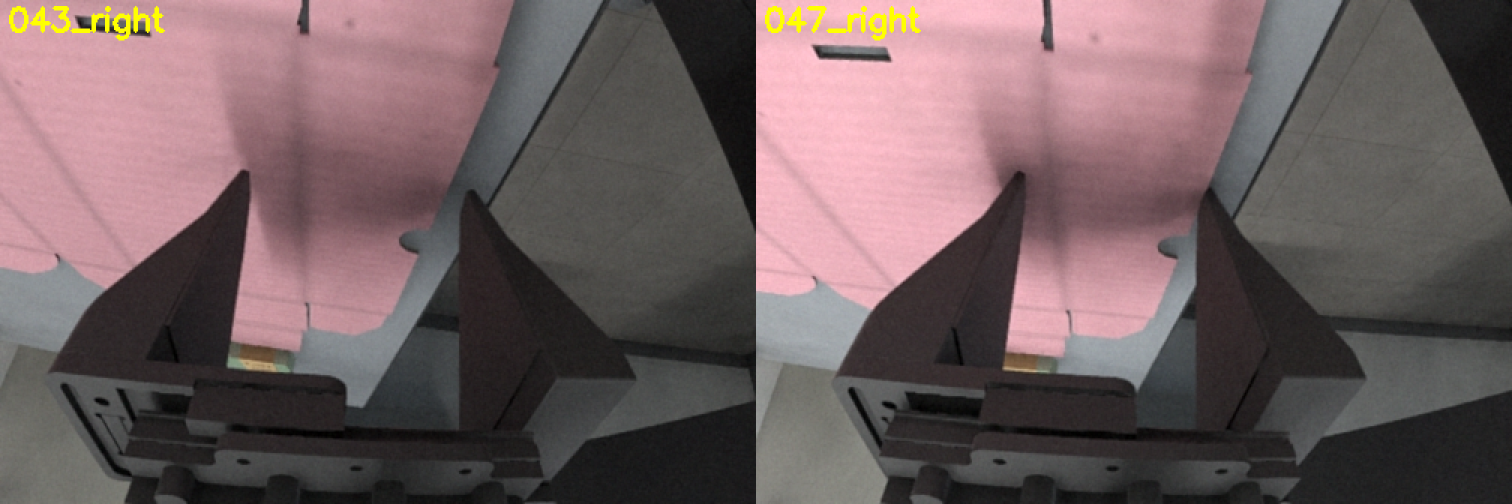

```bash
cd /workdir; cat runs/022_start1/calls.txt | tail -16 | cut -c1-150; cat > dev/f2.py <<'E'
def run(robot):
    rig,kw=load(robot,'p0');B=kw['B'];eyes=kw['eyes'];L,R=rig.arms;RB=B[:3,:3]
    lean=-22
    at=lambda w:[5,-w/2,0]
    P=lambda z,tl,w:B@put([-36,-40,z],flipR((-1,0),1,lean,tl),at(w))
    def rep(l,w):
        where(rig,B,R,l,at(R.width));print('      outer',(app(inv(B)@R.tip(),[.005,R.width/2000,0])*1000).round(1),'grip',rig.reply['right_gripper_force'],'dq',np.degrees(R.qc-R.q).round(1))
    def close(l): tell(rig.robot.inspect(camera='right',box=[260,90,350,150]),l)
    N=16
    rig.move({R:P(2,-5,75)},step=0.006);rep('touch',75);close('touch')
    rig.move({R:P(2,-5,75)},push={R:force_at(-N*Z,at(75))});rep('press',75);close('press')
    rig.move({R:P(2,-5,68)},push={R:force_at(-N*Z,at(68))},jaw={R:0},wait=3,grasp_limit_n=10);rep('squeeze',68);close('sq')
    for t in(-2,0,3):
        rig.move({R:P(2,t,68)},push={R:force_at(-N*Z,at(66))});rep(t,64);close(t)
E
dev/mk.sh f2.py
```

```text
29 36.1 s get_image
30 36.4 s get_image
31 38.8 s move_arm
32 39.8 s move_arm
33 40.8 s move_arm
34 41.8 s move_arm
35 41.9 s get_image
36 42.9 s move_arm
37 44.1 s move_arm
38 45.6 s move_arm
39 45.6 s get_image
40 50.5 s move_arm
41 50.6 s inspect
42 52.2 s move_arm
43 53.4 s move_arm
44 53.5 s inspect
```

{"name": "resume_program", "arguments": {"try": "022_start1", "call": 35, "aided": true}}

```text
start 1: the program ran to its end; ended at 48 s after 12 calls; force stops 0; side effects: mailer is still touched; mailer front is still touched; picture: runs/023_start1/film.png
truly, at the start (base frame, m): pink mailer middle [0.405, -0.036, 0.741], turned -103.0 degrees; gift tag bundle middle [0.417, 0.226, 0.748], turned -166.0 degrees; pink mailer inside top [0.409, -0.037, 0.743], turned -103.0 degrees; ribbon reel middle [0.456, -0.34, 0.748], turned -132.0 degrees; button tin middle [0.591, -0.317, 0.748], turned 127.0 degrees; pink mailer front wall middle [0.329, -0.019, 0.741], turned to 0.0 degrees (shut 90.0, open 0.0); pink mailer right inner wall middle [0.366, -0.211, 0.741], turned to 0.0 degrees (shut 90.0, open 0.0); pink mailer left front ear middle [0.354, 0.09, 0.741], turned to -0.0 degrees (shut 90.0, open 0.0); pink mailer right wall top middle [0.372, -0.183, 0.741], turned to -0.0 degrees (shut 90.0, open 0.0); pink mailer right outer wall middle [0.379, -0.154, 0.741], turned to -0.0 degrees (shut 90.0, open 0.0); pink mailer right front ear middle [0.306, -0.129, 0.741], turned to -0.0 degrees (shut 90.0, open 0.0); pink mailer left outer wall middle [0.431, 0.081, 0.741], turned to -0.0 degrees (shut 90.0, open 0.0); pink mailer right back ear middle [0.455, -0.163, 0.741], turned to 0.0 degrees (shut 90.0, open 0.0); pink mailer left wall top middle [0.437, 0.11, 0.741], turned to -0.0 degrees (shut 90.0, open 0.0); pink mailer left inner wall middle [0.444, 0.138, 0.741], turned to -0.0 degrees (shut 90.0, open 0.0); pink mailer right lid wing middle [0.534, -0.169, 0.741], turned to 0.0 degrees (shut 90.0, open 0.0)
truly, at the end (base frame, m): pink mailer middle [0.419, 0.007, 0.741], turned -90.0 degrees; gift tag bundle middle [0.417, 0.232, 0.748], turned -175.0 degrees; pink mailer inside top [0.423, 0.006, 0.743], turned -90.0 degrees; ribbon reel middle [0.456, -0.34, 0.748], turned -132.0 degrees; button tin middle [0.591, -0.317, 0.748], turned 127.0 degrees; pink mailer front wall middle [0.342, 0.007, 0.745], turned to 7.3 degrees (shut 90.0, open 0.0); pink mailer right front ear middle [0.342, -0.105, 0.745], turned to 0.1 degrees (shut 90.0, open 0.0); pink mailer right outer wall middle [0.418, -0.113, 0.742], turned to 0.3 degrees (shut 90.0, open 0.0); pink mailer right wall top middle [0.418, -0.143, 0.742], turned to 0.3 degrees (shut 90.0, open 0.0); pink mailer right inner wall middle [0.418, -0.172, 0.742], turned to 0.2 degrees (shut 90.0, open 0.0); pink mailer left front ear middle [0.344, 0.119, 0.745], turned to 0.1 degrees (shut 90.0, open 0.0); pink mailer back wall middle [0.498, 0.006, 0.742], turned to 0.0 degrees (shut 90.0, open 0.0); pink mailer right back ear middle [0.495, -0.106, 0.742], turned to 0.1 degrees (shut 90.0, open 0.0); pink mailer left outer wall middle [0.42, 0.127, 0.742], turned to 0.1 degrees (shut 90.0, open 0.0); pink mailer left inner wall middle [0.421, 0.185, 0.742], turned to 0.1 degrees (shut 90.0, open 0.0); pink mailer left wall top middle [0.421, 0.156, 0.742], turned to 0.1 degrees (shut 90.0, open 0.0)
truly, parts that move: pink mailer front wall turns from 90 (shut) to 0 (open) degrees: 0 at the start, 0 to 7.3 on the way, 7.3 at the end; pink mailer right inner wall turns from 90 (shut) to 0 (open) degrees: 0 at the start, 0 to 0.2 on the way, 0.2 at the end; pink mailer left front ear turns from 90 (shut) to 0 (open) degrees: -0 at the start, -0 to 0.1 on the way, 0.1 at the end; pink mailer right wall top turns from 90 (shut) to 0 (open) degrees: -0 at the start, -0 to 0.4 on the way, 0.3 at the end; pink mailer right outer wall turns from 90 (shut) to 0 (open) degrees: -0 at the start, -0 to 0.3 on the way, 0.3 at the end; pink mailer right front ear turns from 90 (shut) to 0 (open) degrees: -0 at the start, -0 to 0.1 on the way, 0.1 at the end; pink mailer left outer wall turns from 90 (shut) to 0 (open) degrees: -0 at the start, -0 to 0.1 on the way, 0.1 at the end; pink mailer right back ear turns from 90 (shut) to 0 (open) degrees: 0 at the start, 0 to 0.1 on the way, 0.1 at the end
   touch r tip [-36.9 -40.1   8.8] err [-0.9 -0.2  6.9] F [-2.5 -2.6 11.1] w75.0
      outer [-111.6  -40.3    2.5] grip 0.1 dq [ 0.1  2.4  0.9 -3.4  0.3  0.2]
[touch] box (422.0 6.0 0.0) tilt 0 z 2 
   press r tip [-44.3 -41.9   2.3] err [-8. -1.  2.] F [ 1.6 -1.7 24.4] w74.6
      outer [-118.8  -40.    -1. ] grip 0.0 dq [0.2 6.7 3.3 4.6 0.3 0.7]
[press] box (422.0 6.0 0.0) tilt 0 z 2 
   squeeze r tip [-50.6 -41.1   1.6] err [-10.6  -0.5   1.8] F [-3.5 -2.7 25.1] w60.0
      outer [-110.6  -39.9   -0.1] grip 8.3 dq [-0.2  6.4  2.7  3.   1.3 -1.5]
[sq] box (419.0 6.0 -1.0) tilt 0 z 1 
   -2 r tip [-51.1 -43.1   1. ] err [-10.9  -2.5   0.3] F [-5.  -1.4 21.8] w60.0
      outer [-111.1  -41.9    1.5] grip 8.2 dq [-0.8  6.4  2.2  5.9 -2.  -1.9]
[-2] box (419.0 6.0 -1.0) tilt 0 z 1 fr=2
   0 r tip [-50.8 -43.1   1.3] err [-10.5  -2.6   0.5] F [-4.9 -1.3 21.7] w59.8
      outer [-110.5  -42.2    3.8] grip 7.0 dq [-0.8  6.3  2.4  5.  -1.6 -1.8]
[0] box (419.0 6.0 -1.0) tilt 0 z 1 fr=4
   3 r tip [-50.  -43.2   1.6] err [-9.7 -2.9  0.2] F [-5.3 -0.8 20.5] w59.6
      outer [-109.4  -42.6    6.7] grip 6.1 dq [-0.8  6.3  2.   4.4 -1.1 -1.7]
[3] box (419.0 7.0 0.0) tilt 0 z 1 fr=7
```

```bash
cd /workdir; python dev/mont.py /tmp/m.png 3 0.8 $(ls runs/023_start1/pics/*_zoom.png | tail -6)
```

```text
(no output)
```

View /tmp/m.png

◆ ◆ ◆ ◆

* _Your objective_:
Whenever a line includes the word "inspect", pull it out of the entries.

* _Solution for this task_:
    def close(l): tell(rig.robot.inspect(camera='right',box=[260,90,350,150]),l)
41 50.6 s inspect
44 53.5 s inspect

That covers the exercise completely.